The words of Jesus in today’s Gospel, “What God has joined together, no human being must separate,” reminds us that we live an illusion when we think that these laws can be changed by governments, presidents, senates, courts, or even by the Church. Longing for changes in such divine laws is a waste of time and only leaves us broken, frustrated, distracted, and confused. Even if the Church laws and disciplines can be changed, what is the guarantee that we can obey the new laws while our hearts remain as hardened as ever?
What we need is to become like little children who know and depend on their mothers. We too look to Mary as our Mother to help us give ourselves to Jesus Christ completely just like she did, “Behold the handmaid of the Lord, be it done to me according to your word.” Mary did not have time to beg for the change of any law because in her pure heart she saw the divine love, power and wisdom of God in those laws. This is how she let God make her into what He wanted her to be – the Virgin Mother of God.

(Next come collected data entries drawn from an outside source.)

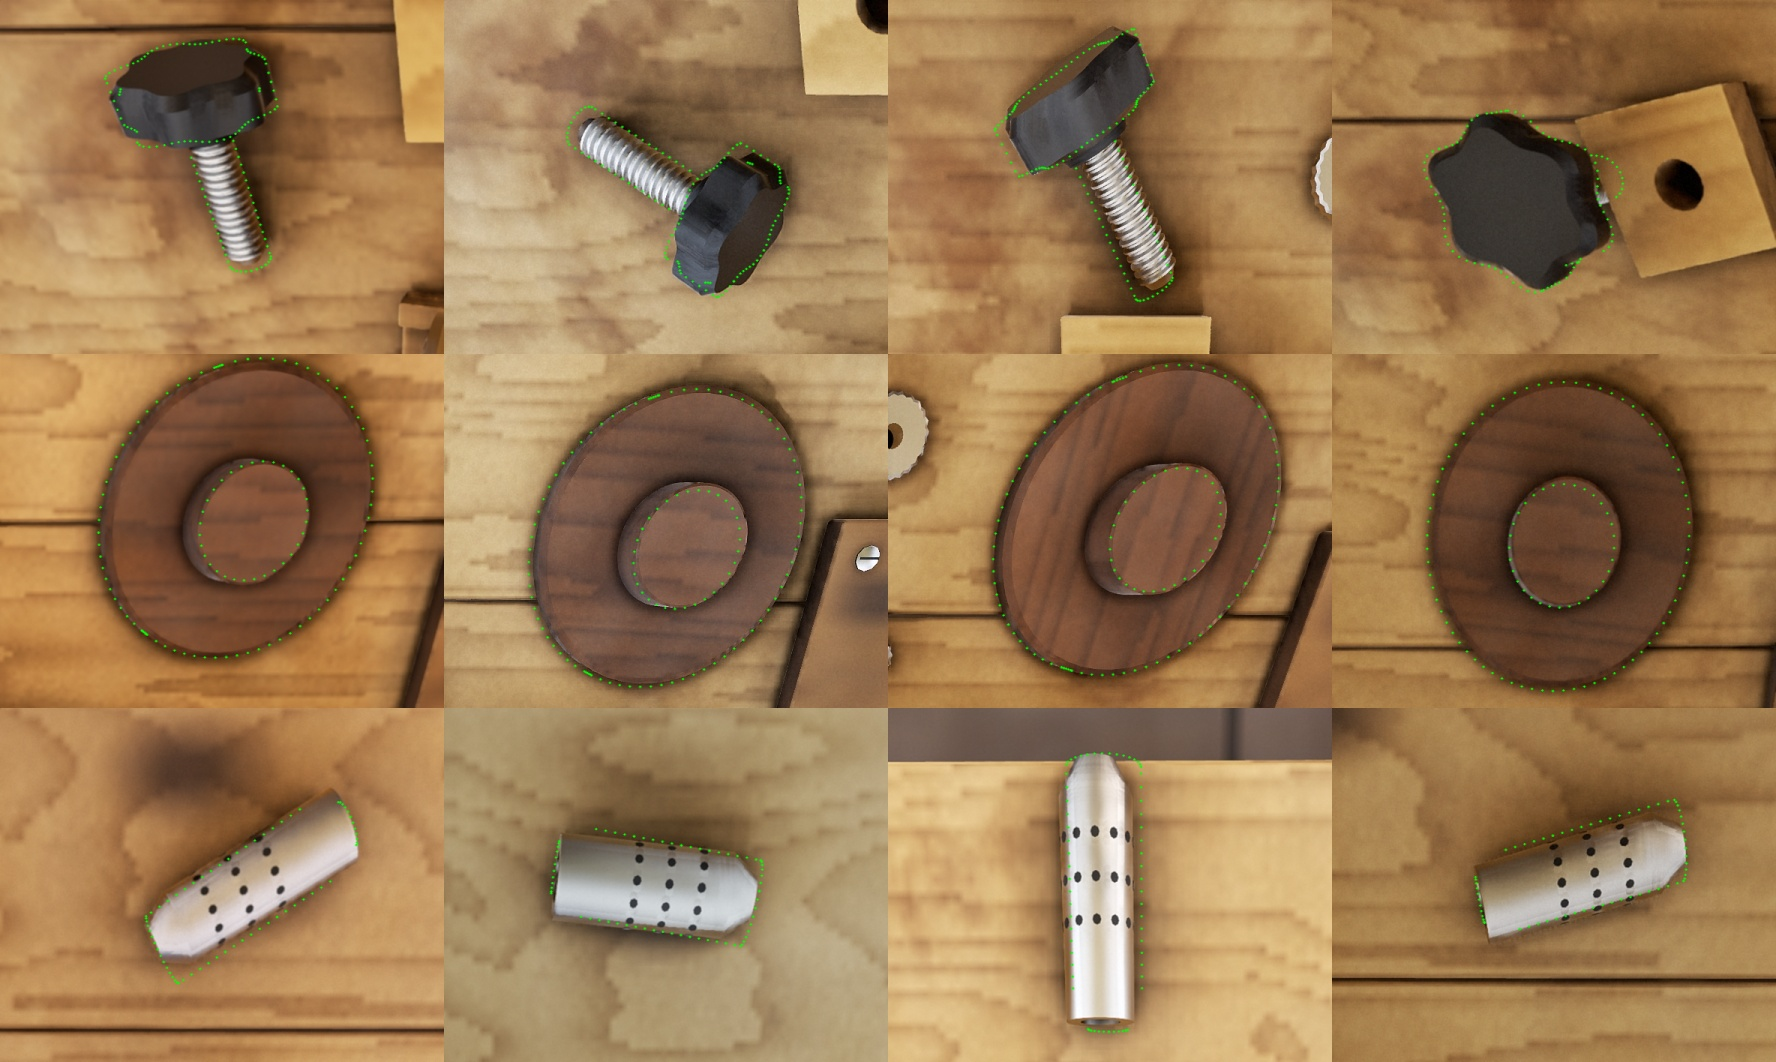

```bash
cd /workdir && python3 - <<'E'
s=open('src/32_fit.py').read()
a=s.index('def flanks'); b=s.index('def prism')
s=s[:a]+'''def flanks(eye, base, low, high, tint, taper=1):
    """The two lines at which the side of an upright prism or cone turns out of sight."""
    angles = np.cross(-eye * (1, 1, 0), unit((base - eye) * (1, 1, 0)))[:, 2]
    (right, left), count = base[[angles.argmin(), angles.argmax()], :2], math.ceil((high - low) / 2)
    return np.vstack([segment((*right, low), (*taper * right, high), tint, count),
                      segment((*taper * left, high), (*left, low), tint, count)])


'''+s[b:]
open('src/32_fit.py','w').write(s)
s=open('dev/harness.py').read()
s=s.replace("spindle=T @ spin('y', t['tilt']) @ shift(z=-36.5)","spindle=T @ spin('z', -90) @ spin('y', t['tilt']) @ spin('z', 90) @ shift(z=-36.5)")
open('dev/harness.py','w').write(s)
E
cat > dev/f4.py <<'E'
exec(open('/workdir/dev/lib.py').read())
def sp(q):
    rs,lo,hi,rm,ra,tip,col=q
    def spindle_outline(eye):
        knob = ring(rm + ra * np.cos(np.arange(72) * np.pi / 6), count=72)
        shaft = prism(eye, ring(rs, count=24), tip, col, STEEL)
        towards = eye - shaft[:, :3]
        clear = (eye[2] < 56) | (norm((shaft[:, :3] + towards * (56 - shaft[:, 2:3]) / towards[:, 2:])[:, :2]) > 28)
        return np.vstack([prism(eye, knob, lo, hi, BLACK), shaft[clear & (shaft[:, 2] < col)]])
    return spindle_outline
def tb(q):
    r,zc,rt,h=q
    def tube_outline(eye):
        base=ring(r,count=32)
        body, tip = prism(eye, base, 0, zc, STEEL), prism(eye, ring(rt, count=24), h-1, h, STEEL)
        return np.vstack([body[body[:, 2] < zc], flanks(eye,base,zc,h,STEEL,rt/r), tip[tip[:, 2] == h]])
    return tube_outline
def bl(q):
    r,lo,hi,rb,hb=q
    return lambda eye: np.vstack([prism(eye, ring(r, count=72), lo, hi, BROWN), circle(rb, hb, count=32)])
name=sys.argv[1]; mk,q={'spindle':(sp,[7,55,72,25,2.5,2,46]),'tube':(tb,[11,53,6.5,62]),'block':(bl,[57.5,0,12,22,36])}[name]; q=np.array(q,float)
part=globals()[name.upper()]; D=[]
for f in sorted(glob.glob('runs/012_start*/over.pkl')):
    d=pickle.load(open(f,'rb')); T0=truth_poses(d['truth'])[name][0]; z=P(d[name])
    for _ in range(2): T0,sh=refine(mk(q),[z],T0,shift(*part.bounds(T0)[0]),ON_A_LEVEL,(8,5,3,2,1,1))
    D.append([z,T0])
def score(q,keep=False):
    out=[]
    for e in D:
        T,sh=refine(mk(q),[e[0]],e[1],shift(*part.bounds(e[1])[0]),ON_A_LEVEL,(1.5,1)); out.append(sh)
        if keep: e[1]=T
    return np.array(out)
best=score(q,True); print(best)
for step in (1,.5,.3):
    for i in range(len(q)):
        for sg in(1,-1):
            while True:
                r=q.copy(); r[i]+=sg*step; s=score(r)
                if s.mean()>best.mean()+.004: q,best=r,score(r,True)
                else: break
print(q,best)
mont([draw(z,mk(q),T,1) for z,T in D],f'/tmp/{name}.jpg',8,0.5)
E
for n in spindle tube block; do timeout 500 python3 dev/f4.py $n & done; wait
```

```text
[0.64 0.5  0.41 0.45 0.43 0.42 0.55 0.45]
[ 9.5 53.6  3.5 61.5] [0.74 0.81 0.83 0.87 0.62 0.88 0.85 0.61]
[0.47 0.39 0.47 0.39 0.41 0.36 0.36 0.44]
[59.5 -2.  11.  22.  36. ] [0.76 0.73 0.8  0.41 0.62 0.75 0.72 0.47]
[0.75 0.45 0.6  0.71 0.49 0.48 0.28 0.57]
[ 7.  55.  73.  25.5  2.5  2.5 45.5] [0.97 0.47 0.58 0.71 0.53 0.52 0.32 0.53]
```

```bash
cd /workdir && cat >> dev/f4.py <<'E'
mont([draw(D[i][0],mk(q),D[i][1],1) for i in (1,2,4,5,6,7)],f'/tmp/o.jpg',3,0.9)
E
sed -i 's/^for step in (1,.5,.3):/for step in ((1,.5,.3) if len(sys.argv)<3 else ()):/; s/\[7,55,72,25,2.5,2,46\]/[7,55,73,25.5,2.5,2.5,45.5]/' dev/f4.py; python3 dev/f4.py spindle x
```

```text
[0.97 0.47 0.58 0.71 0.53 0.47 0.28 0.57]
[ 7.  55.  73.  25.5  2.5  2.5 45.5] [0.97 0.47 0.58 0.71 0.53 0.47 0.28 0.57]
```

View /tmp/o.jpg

This same divine grace and love that transformed Mary completely is offered to us in this Eucharistic encounter with Jesus who assures us that “Only those who do the will of God will enter the kingdom of God.”(Mt 7:21) He comes as usual to change us more into Himself and not to change the law. This divine will never changes but if we give ourselves to Him, sincerely and fervently begging and allowing Him to change our hearts, we will surely be transformed more into His own image and then there would be no divine law that we cannot obey with love.
Glory to Jesus!!! Honor to Mary!!!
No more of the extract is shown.